Кончилось тем, что весь автопоезд высыпал из кабин и доказал чокнутым мостостроителям, что сегодня именно первое августа, что отряд в срок справился с ответственным заданием и что поезд идет с опережением графика на два с половиной… теперь уже ровно на два часа, а временной сдвиг произошел, вероятнее всего, в головах осатаневших от гонки ребят. Илья затеял было спор, показывал записи в блокноте, в которых, впрочем, и сам не мог разобраться, — его осмеяли. Юлька попробовала козырнуть ведомостью расхода продуктов — все-таки документ! — ее и слушать не стали. Тогда вперед вышел Сыч и протянул Дееву последний аргумент — тальниковый прут с зарубками.

— Вот, посчитайте сами! Двенадцать. Тринадцатого дня не было. Голову даю на отсечение. Или этого мало?

Деев дружески притянул к себе Вальку Сыча и пощупал у него лоб, Лоб, как назло, оказался горячий…

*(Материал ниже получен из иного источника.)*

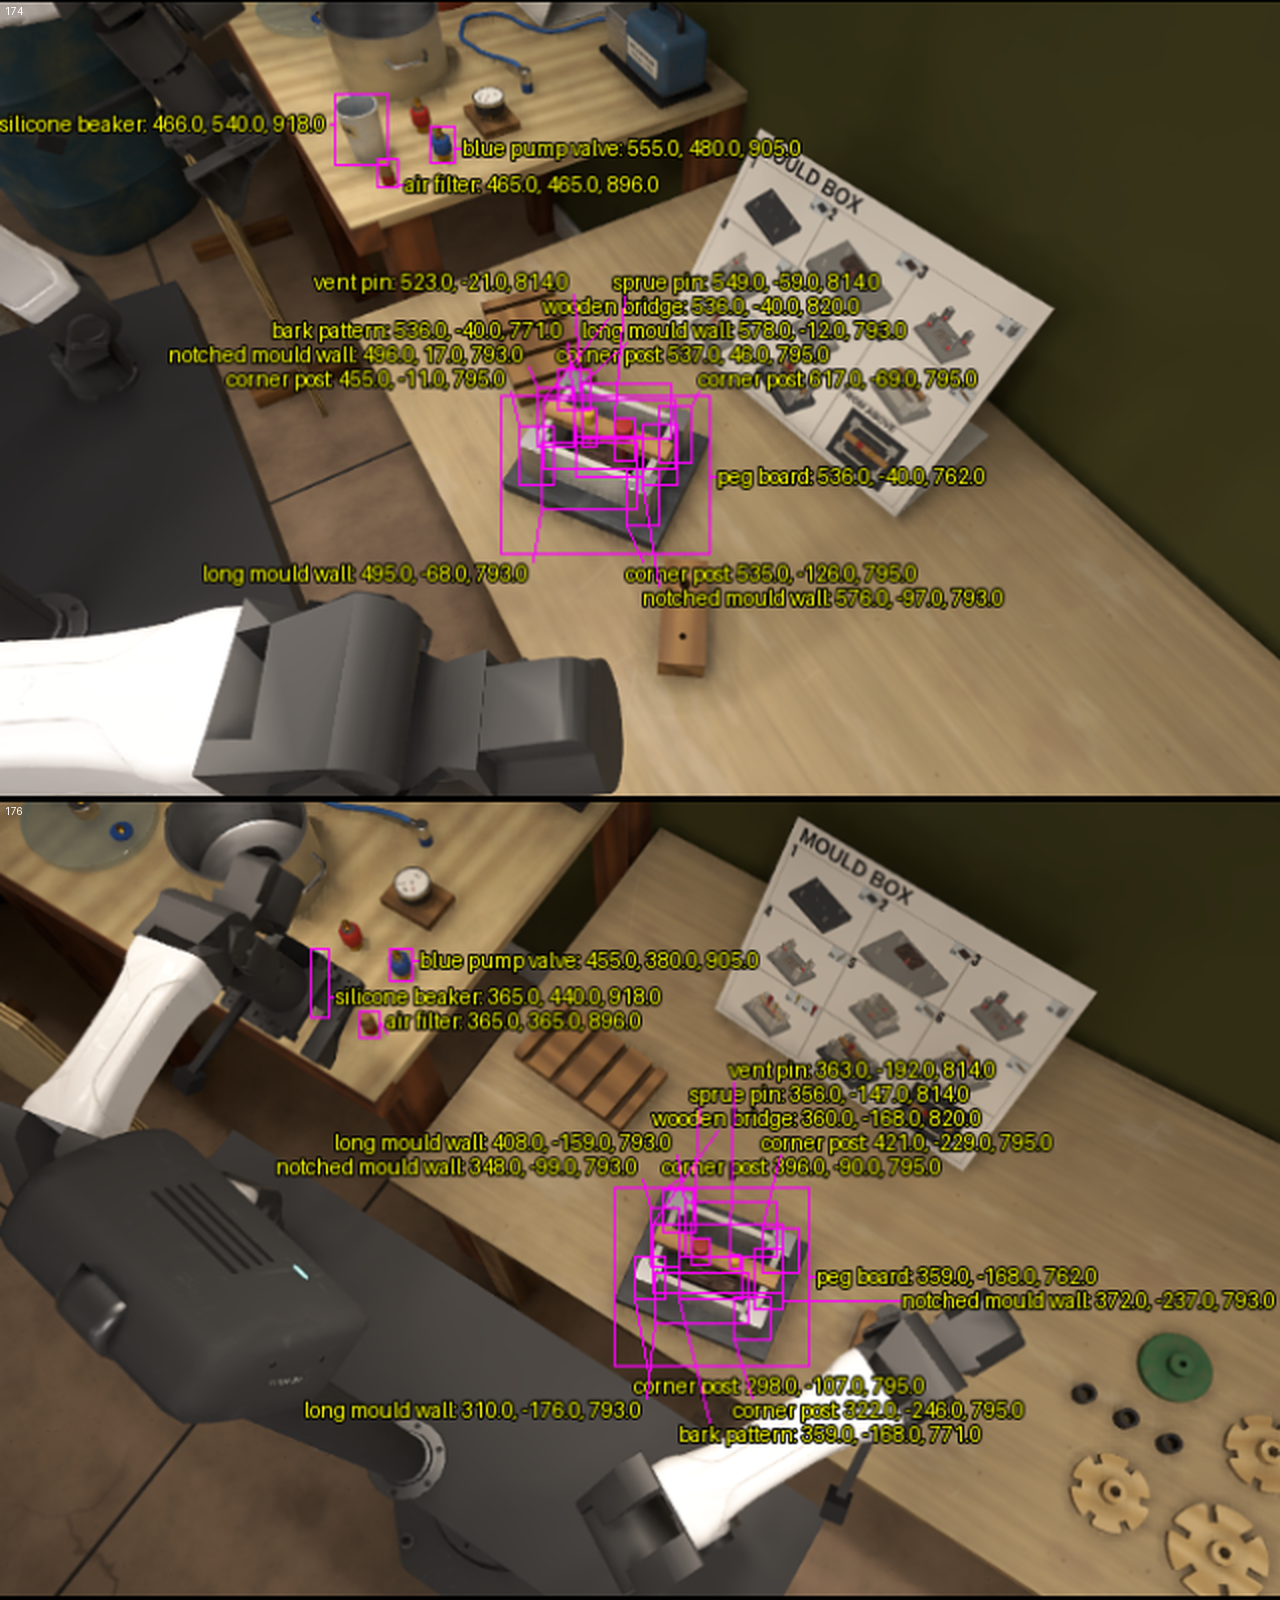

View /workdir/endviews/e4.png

Позднее бригада отказалась от премии за сооружение в крайне напряженные сроки временного автодорожного моста, но главный бухгалтер был неумолим и потребовал веских доказательств. Поскольку самое веское доказательство — прутик Вальки Сыча — годилось лишь для музея, но никак не для бухгалтерии, премию все же пришлось получить. Чтобы не стать посмешищем Трассы.

Говорят, после этого случая Илья и Юлия Кулемины уехали на другой участок дороги, там у них в положенное время родилась дочь, нареченная Любовью. Вскоре Юлия Кулемина с младенцем вернулась на станцию Оя, ставшую уже вполне приличным поселком, где и проживает в настоящий момент, Илья же остался десантником и по-прежнему идет впереди Трассы, уже далеко за Перевалом. Бригаду после отъезда Кулеминых возглавил Валентин Петрович Сычев. Говорят, перед каждым праздником он посылает на станцию Оя художественную телеграмму с цветами. И еще говорят, в рюкзаке у него хранится изрядная вязанка хворосту, которая с каждым сданным объектом становится все толще.

К председателю Сибирского Регионального Комитета Времени ворвалась странная делегация — девушка и два парня. Влетели в кабинет и смущенно застыли у двери.

— Прошу, друзья мои, рассаживайтесь. Как я понимаю, вы представляете отдел Темпоральных Аномалий?

— Нет, мы от комсомольской организации, — возразил парень, которого Председатель знал как шахматиста, выступающего за отдел Темпоральных Аномалий. На последнем турнире Председатель проиграл ему ответственную партию. — У нас не совсем обычная просьба, Сергей Иванович. Давай, Гелий!